Even after the pandemic waned, an average 1.25 lakh people still make use of the exclusive helpline for senior citizens every month, an indication of the magnitude of problems this section of society faces, says Dr. H.C. Sridhara Channakeshava Ranga Reddy, deputy director, National Institute of Social Defence (NISD).
Elder Line was launched in May 2021 by the Social Justice and Empowerment Ministry in collaboration with NISD and participating state governments and Union territories. Its toll free-number – 14567 – operates on all 7 days of the week from 8 am to 8 pm, catering to all sorts of inquiries from the elderly, providing them guidance and even arranging intervention through field officers in cases of abuse or harassment, or to provide emotional support.
With the disintegration of joint families and loved ones not spending enough time with the elderly, more and more old folk are feeling lonely and facing anxiety issues. A simple conversation on phone can provide the elderly with the emotional support that they need, says Dr Reddy. These calls can help them de-stress, relieve their anxiety and cope with loneliness, besides helping them to manage relationship and other issues.
Those handling the helpline say sometimes conversations go on for 45 minutes or more. Members of the Elder Line team even meet the elderly and support them with the help of state departments. Most often, the helpline is used to report harassment or abuse of the elderly, or to reunite them with their families.
Recently, a 76-year-old homeless woman who used to beg for a living suffered an injury to her foot. A passer-by saw her lying in a bus shelter and called Elder Line. The field officer assigned to the case arranged for the woman to be provided shelter in an anganwadi (nursery or day-care centre), but other inmates complained that she did not bathe or change her clothes.
The team faced a severe challenge in arranging for the woman’s care, not only because she was herself reluctant to go into an institution but also because old age homes refused to accommodate her for reasons of personal hygiene. She was given temporary shelter in many institutions, but the staff had to be paid extra to clean her up. Eventually, one home agreed to accommodate her, provided the Elder Line team visited every week to check on her status.
In many cases the elderly face abuse and harassment at the hands of their own children or relatives. The personnel handling the helpline guide them with regard to the legal avenues available to them. Property issues are one of the main reasons for the harassment.

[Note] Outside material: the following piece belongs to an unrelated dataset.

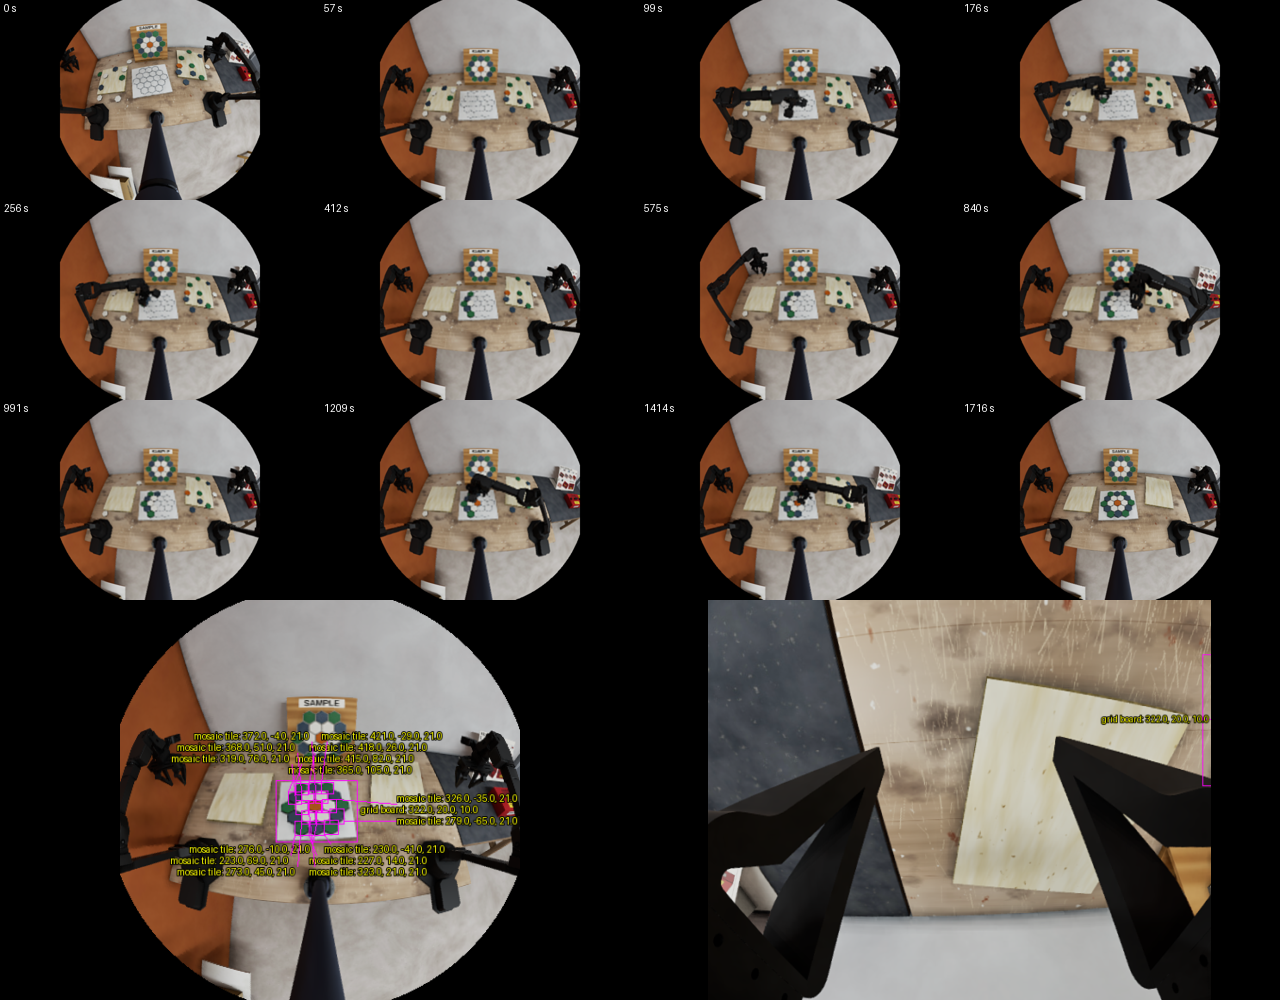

In one case, a caller informed Elder Line that an aged couple in a village was being mentally and physically abused by their two nephews, who had even hired goons to force them to vacate their house. Later, a villager convinced the couple to sell the house and shift to a smaller home, promising that a sum of Rs 11 lakh would be paid into their account. But the full amount was not given. The Elder Line team took the help of the local police station and the matter was resolved. The elderly couple now lives peacefully.
In another case, a 75-year-old man had issues with the association of his apartment building in Hyderabad for three years. An Elder Line officer counselled him and gave him moral support and the legal advisor guided him on his next course of action. The matter was soon settled.
Interestingly, the number of elderly men contacting Elder Line far exceeds that of women. In addition to the helpline, NISD holds workshops for residents welfare associations, webinars and off-line programmes from time to time on issues such as maintenance, dementia and health issues that senior citizens face. It also offers an online course on dementia.
*Name changed to protect the person’s identity.
(The writer is a senior journalist who spends time in Delhi and Shimla.)